Court Opinion

ID: 9612202
Source: CourtListenerOpinion
Date Created: 2023-08-22 04:06:00.027344+00
Date Added: 2024-06-11T09:40:02.947639
License: Public Domain

HENRIOD, Justice
(concurring and dissenting).
I concur only with the main opinion’s conclusion as to the ring, the subject of the counterclaim.
The opinion correctly states that the plaintiff was required to prove a gift by clear and convincing evidence, concluding that the evidence satisfied such superior quality of proof, such conclusion apparently being predicated on the fact that the jury found in favor of plaintiff as to such gift.1 From the facts set out in the main opinion it does not appear to me that the evidence of gift was clear and convincing, and I do not believe that simply because a jury finds in favor of such gift, that the evidence necessarily must be held to have been clear and convincing. Verdicts more than once have been upset where clear and convincing evidence was required, on the ground that reasonable men could not so find.
The main opinion sustains the jury’s finding that there was a gift of the jewelry. It then goes on to say that the transfer of this jewelry satisfied a promise on the part of the decedent to pay the plaintiff for her services. If, as the main opinion finds, there was a gift of the jewelry, it could not possibly satisfy a promise to pay, since there is nothing in the law that says a contract or an obligation under a contract is destroyed in toto or pro tanto depending on the *87making of a gift and/or its value. The law has never permitted a gift to be used as a set-off against a contractual obligation, •and it is therefore an inconsistency for the main opinion to hold that there was a gift of the jewelry but that the express contract was satisfied by the transfer (gift) of the jewelry.
It appears that the transaction involving an exchange of the jewelry is used by the main opinion 1) to establish a gift and also 2) to establish payment under a contract,— results which are quite discordant with the legal conceptions relating to gifts and contracts.
I am not in agreement with the main opinion, either, when it implies that had the express contract not been satisfied, recovery in’this case could have been had under a theory of implied contract.

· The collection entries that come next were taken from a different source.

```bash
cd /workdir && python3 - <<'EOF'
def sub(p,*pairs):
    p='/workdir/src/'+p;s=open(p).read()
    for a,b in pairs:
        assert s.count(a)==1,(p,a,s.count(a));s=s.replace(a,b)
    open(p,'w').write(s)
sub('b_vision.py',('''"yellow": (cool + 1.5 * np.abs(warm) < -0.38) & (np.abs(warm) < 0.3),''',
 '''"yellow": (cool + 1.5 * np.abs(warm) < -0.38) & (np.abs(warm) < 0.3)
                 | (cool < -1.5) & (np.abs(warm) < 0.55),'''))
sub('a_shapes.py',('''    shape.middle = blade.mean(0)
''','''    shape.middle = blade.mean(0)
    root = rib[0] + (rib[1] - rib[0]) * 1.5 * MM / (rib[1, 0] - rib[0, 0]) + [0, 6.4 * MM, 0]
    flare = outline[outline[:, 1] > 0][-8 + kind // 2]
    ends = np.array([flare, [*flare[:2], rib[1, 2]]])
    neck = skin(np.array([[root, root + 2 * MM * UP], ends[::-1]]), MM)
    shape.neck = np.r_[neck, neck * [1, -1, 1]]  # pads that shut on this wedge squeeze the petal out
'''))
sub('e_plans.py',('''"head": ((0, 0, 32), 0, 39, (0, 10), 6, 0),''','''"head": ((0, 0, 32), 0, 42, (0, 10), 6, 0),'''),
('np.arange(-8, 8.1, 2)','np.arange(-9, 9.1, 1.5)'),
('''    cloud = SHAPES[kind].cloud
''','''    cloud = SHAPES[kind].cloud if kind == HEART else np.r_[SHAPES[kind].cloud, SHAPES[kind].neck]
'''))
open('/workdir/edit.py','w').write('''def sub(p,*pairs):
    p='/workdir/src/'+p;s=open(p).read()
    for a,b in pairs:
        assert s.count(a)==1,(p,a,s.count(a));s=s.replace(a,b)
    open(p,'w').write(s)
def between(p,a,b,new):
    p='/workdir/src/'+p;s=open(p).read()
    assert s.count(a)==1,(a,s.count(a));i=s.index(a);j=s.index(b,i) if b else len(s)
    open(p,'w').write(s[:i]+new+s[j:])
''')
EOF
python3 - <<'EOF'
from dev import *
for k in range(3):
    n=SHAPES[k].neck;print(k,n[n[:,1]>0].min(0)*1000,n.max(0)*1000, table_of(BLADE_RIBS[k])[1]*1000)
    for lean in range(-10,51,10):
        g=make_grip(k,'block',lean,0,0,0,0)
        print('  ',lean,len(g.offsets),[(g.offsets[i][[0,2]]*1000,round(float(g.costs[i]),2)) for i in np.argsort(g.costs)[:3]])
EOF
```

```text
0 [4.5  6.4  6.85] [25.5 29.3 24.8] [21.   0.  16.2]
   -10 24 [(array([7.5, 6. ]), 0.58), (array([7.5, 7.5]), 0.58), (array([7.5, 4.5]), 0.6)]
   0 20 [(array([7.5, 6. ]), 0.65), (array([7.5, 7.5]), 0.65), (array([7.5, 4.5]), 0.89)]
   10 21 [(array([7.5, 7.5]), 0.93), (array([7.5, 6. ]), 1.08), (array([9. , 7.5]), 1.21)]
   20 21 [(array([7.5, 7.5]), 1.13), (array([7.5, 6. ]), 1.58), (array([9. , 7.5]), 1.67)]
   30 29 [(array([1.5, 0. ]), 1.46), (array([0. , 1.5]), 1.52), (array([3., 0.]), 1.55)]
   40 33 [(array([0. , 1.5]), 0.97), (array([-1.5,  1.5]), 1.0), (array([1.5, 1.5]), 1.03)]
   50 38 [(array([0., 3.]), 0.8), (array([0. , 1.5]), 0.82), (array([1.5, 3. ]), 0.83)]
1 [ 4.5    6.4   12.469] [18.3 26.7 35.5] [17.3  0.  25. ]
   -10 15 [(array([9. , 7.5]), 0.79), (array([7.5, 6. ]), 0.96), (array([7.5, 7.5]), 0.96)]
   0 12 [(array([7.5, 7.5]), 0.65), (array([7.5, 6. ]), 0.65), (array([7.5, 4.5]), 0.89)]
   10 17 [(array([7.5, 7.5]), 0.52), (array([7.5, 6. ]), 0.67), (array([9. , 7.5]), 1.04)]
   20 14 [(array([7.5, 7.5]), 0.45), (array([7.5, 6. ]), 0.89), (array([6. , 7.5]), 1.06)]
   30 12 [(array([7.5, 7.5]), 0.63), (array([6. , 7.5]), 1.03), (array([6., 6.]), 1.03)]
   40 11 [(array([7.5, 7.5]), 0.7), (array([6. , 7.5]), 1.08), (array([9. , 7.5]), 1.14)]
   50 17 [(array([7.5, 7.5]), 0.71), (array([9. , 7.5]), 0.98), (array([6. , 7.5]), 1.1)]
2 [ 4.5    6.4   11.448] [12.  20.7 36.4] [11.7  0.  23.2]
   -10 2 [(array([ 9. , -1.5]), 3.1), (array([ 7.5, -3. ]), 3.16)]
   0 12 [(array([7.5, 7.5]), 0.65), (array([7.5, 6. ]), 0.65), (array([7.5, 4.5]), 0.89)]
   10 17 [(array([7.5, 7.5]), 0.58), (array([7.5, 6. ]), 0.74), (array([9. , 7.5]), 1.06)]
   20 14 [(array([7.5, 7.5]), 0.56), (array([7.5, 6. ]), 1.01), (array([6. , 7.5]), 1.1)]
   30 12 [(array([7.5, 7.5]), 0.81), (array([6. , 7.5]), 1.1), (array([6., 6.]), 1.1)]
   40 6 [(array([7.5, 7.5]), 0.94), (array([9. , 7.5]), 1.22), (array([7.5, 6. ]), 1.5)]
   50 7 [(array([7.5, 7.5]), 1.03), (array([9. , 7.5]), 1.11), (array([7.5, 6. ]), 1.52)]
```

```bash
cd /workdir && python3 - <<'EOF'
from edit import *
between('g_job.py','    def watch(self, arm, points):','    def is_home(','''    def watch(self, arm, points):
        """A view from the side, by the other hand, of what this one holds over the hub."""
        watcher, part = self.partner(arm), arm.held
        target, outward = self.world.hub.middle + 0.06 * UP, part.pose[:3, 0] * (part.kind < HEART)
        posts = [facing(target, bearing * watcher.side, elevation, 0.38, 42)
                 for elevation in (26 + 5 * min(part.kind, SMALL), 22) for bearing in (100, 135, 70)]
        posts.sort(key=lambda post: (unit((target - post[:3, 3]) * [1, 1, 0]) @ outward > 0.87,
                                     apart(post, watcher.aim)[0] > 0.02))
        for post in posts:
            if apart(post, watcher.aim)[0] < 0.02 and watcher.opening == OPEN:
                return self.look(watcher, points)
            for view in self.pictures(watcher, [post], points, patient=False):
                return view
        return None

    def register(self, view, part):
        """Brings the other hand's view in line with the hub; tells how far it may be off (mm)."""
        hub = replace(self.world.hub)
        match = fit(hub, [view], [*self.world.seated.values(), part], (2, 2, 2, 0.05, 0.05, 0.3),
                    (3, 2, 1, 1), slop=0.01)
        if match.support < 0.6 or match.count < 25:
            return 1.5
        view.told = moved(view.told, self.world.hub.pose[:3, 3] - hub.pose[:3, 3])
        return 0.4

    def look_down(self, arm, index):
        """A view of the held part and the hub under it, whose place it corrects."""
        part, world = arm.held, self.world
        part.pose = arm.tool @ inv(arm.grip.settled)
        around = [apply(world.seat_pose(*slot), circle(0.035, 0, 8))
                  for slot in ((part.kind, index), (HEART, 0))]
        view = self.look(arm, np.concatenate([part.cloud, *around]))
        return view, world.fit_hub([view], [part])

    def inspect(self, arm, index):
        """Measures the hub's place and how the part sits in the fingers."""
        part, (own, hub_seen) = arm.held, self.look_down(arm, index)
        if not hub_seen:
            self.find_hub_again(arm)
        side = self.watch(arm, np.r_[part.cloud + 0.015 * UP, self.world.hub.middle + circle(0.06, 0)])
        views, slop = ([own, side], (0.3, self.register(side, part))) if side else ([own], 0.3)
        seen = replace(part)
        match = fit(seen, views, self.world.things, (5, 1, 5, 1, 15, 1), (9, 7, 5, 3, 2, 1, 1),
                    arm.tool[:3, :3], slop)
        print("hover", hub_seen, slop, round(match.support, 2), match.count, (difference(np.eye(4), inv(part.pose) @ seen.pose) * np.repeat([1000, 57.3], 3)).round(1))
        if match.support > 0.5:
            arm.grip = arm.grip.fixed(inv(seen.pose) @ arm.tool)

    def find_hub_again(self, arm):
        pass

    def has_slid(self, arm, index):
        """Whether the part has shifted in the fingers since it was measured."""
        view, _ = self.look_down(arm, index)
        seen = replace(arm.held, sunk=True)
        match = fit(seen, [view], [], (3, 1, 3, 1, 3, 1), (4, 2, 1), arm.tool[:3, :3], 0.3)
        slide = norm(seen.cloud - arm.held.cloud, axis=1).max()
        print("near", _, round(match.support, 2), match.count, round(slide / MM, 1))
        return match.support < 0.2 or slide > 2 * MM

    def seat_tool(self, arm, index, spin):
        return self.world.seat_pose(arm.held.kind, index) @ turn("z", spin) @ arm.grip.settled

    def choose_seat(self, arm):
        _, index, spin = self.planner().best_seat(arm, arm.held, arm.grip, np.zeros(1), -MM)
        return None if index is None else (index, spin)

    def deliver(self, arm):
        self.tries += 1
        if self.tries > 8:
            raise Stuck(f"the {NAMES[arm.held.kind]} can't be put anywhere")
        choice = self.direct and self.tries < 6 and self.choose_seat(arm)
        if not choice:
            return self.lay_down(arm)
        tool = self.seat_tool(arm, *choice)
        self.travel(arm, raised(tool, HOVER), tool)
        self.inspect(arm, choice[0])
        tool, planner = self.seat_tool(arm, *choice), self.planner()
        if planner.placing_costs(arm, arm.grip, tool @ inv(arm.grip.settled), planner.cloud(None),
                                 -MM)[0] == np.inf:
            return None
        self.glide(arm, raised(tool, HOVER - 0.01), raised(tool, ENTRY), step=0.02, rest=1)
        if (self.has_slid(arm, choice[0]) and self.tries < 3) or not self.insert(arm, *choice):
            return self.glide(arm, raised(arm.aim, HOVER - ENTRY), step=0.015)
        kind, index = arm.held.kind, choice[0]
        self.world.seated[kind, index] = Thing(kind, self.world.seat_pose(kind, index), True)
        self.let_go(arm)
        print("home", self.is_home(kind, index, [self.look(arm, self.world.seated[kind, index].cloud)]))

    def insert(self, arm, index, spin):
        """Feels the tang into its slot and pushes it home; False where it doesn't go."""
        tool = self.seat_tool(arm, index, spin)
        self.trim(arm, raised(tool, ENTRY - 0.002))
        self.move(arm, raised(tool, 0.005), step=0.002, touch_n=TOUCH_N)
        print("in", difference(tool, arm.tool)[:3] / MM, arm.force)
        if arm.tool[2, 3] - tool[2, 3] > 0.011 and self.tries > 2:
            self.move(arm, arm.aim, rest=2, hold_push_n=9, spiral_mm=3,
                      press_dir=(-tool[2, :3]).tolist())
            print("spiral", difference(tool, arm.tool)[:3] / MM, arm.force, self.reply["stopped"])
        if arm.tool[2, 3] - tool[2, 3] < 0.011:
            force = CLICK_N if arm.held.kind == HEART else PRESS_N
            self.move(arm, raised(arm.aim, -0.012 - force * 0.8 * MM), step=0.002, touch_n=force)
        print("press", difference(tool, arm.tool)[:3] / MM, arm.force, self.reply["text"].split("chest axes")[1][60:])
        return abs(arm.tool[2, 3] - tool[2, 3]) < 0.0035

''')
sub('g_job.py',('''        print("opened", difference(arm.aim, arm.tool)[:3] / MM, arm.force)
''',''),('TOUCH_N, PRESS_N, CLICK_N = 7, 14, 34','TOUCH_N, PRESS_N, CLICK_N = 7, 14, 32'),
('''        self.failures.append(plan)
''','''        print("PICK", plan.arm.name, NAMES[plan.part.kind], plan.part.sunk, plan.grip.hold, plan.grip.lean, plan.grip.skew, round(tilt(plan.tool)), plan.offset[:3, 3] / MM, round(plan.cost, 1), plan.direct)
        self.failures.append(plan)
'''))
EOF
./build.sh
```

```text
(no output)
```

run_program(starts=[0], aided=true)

The pleading in this case reasonably cannot support such a recovery. It is averred that "plaintiff rendered services to said deceased at said deceased’s special instance and request, of the reasonable value of $3,300. That said deceased agreed to pay to plaintiff the sum of ‡3,300 for said services." It is difficult to see how counsel for a defendant could construe the wording of the complaint here as requiring him to prepare for and meet proof •of an implied contract, where the whole pleading points rather clearly to a claim based on an express promise, incidentally and almost parenthetically mentioning that the amount expressly promised was a reasonable amount. Our rules do not allow for a recovery on an implied contract where an express contract is alleged, without a request for amendment of the pleadings, and an opportunity for an opponent to meet the new theory, just as the rules do not permit a recovery for an assault and battery where an express contract is alleged. To allow recovery on an implied contract or on a claim based on an assault and battery, where an express contract is pleaded, simply is to allow a pleader to caption a complaint and aver a right of recovery on a claim which he hopes to prove whether it develops that it is based on an express contract, an implied contract, a tort, an invasion of one’s privacy, equitable relief, or otherwise. I cannot believe the rules contemplate such a result. To recognize an implied contract here, where an unproved express contract was pleaded, and no request for amendment had been made, and no amendment allowed to conform to the proof, without giving defendant an opportunity to meet a different theory, would seem to ignore a recent case decided by this court,2 where it was held error to give judgment on an implied contract where an express contract was pleaded and no request for amendment had been made and no amendment allowed to conform to the proof. We said that the rules do not require one to meet a theory not pleaded either initially or by requested amendment, without affording an opponent time and an opportunity to meet the new theory.

. ‘‘We are not prepared to say that it was unreasonable for the jury to find that the plaintiff met the degree of proof required, to establish the essential elements of a gift.” (Quote from main opinion.)

. Taylor v. E. M. Royle Corp., 1 Utah 2d 175, 264 P.2d 279.